Associate Judge Juan T. Lizama declared that the Finance Department’s over $1.6-million tax lien on the property attached after its sale to Korean corporation Chung Yang Modas had already been consummated.

The ruling precludes the government from asserting claim over Sako’s equipment and machinery, so they can be sold in auction to generate proceeds, subject to its right to appeal the decision.

But the judge earlier granted the government’s request to hold the proceeds of the sale to Modas in the amount of $270,000.

The judge declared that title over the machinery and equipment, which have been placed inside four containers and held at the port of Saipan, transferred to Modas on March 10, 2005. The containers were scheduled for shipment to a Cambodian firm, Cambo Fashion Co. Ltd., on or after that date.

“Because [Division of Tax and] Revenue’s lien on Sako’s property attached after that date, it has no valid security interest in the goods. Without such an interest, Revenue cannot show that it is substantially likely to succeed on the merits and so it is not entitled to a preliminary injunction preventing shipment of those goods,” Lizama said in an order yesterday.

Court records showed that the government filed and recorded 10 separate tax liens against Sako in the total amount of $1,665,574.97 as early as Feb. 4, 2005, even before Sako contracted with Modas on Feb. 28.

On May 17, however, the government filed a release of tax lien due to errors in the original filing.

“Unfortunately, the document released all 10 tax liens and not just those in error,” Lizama said. The amount of the eight liens filed on that date was over $1.2 million.
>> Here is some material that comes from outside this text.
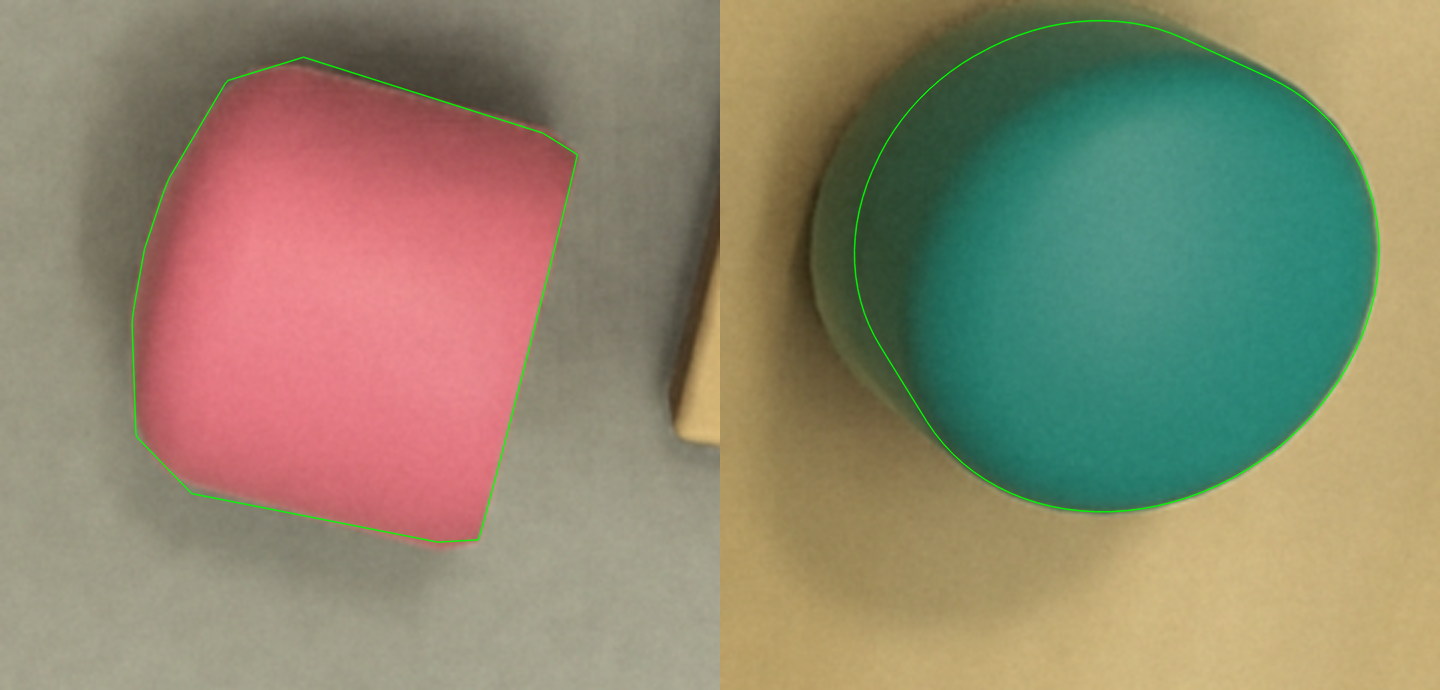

The judge noted that the government purported to revoke the May 17 filing by reinstating all 10 tax liens in the total amount of over $1.6 million.

Several parties are running after Sako over unpaid debts and obligations after the garment factory ceased local operations sometime in February this year.

Besides the CNMI government, the other creditors include the law firm of O’Connor Berman Dotts and Banes and Vicente SN. Babauta, Sako’s landlord.

Earlier, Saipan’s U.S. District Court also declared Sako liable in the amount of over $1 million, in connection with a lawsuit brought to court by the Equal Employment Opportunity Commission on behalf of some 65 workers.